Amy Lou Jenkins' "Every Natural Fact" is nothing less than sensational.
Flushed medications sneak into the flesh of wild fish. McMansions rise from marshes. Oily waves foul beaches. Every generation of messy, bumbling humans poses new perils to the natural world, and so the need is ever strong for nature writing that is scientifically up to date, muscular, moving and wise.
Herald, then, Amy Lou Jenkins, whose quietly named debut collection of essays, "Every Natural Fact: Five Seasons of Open-Air Parenting," sounds as if it might be a feel-good book about taking kids bird-watching but is instead a powerfully written ode to the connections among many seemingly disparate things, from migratory bird routes to the mood swings of an adolescent boy.
Along the way, Jenkins turns Wisconsin into Wonderland, exploring its diverse landscapes and ecosystems, its rich history and often unappreciated beauty.

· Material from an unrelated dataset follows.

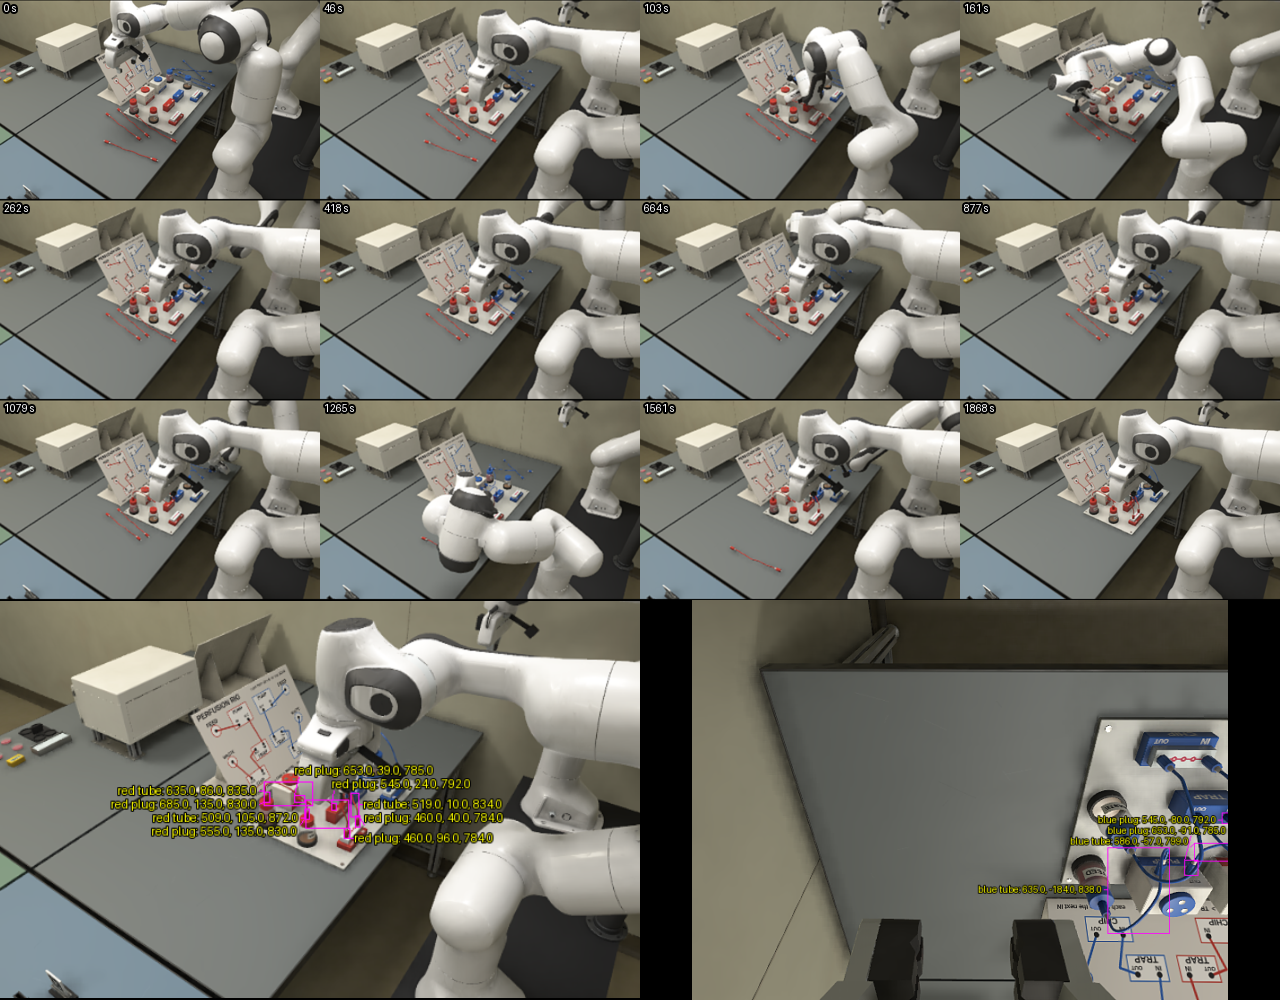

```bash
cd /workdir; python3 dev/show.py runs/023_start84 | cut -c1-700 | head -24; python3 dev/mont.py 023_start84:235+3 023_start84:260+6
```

Jenkins, a Milwaukee nurse, writer and teacher with an impressive grasp of natural history and the great nature writers, has a strong sense of herself as connected to others, and to all of nature:
"Like the Native American who used her rope to tether a sapling that would take decades to grow large enough to mark the trail, I must think beyond my days," she writes. "This drive might be genetic, but it feels spirital."
Jenkins has the ability to introduce almost any subject into an essay about a walk in the woods in a way that illuminates its connections to almost everything else. Casually and seamlessly, she drops clues about herself -- about a childhood spent quietly observing (in order to navigate among tricky alcoholics), a troubled first marriage, a struggle to pull herself out of poverty, a happy second marriage and mothering two children, including DJ, an energetic and occasionally sarcastic adolescent who sometimes enjoys their treks into the natural world and sometimes balks and broods through them. DJ is a great character, full of quips and questions. "You're weird, Mom," he tells her, sometimes bearing with her lectures about nature only because "Chicks dig guys with skills," he says, quoting from "Napoleon Dynamite." Yet DJ is listening, and occasionally reflects knowledge and understanding gained on their outings.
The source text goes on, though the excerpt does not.